The right words are among our culture's headiest, most enduring myths. We craft campaign slogans. We write speeches. We watch the presidential debates waiting for one candidate or another to tell us, in exactly the right way, exactly what we want to hear. We think that the right words -this aside from Barak, that concluding argument from Hillary- will shove us in the back, send us sliding down the the long, happy slope of certainty.

And when we fight, when we spend hours arguing with our parents or housemates or colleagues or spouses, what we're really doing is digging desperately for the right words, the one irrefutable sentence that will bring the opposing party around, convince them that the world is ending or Classical Music is dead or one of us really needs to do the dishes.

The right words are like Godot: an invisible, vaguely irritating literary conceit we can never quite ignore. Anyone willing to fight with you is probably too emotionally invested to be swayed by words, and anyone watching the presidential debates has likely already made up her mind. But still, here they come, parading before us in book after book and TV show after TV show, in therapy and poetry and song. I found exactly the right verb, the poet says. She told us exactly what we needed to hear, repots the couple in counseling. Meanwhile, onscreen, mothers and daughters and fathers and lovers have moment after perfectly scripted moment, each person searching for, then mustering, the words that will heal the rift, stanch the wounds, make the other person understand.
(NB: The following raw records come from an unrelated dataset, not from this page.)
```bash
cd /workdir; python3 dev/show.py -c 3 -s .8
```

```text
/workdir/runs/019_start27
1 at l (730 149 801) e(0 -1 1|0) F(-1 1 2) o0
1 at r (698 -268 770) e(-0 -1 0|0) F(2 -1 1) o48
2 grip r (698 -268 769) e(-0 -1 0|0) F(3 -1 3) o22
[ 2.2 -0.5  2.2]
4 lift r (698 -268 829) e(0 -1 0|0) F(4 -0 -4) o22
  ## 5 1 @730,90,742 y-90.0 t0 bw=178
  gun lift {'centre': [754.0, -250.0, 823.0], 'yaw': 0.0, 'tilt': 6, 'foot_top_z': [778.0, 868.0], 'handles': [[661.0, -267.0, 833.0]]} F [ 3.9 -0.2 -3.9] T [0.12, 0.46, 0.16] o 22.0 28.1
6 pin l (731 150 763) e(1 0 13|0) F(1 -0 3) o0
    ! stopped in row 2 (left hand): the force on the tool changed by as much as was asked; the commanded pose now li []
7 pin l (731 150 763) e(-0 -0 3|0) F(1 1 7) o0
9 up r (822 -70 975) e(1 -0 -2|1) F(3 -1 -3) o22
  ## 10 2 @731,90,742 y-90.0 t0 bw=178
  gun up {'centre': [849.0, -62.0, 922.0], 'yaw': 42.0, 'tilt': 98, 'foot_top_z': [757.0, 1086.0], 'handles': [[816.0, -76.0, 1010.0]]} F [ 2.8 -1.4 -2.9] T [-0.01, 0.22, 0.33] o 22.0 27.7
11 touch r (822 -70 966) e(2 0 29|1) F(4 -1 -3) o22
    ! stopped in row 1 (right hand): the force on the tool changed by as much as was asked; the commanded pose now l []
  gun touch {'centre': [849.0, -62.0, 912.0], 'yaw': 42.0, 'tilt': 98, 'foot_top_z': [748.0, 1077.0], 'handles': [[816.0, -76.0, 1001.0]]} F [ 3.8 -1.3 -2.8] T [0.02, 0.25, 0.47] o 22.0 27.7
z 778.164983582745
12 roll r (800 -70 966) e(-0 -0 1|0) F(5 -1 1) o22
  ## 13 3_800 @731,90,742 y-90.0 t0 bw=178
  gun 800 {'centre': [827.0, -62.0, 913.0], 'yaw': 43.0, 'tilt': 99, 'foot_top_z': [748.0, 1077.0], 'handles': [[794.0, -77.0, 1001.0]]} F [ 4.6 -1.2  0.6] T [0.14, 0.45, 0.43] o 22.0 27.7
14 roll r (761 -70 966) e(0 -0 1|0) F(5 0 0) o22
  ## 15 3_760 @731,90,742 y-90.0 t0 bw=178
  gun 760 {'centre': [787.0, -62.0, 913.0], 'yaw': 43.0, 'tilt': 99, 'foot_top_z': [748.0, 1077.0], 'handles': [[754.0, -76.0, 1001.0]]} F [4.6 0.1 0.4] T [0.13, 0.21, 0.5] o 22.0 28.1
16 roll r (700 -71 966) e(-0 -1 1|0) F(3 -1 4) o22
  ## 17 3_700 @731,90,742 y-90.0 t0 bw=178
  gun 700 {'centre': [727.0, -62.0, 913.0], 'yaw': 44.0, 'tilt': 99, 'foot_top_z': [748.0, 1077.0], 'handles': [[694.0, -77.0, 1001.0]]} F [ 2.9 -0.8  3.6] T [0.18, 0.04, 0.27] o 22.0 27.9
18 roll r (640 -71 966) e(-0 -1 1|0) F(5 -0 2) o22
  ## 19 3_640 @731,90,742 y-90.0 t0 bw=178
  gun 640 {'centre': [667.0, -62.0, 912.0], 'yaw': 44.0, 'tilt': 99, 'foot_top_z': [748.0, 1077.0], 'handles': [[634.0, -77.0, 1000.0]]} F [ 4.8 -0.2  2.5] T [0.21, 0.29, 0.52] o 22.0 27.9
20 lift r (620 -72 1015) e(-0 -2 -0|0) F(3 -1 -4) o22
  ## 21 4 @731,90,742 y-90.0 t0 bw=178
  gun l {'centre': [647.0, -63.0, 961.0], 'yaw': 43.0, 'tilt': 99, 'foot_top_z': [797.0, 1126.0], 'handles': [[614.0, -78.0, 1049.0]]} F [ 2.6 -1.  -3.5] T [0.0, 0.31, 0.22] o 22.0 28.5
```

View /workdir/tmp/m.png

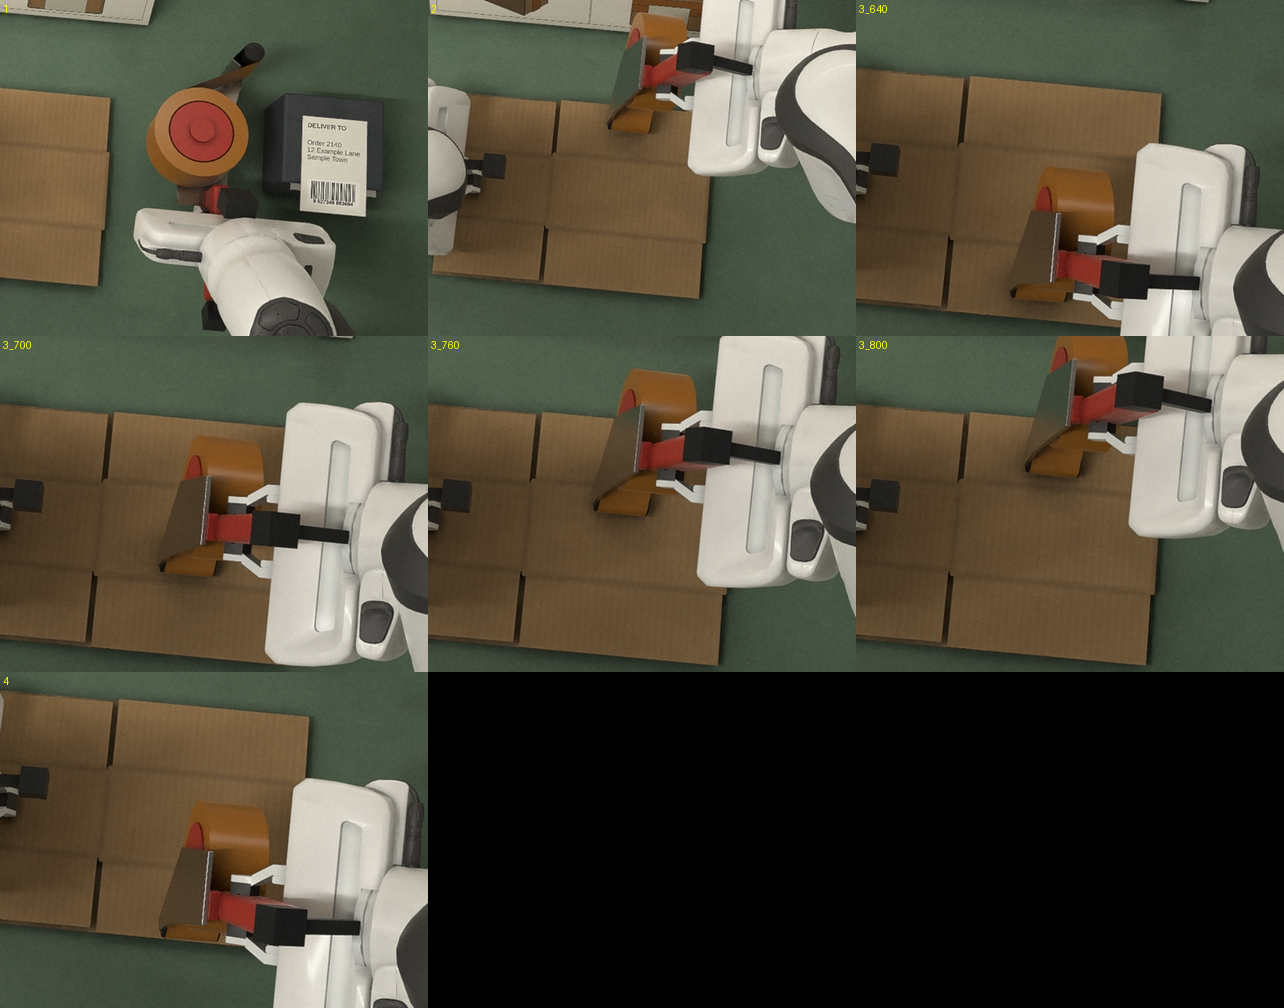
The right words are magical, language's unicorns and dragons. They haunt our conversations, slip between the lines of our letters. We know they're out there. We know we could find them if only we were virginal and pure if heart, if only we believed.

But we're all fornicators and doubters. And so, those few brief times we do manage to glimpse a horn or a wing, we may not even recognize what we've seen. Months and multiple posts back, an ex left the following comment on my blog: I should have married you when I had the chance. It was a joke. It was in fun. It was joyfully and unapologetically false. It took me weeks to realize that, sometimes, meaning isn't the point. All I needed, five or seven years down the line, was the words.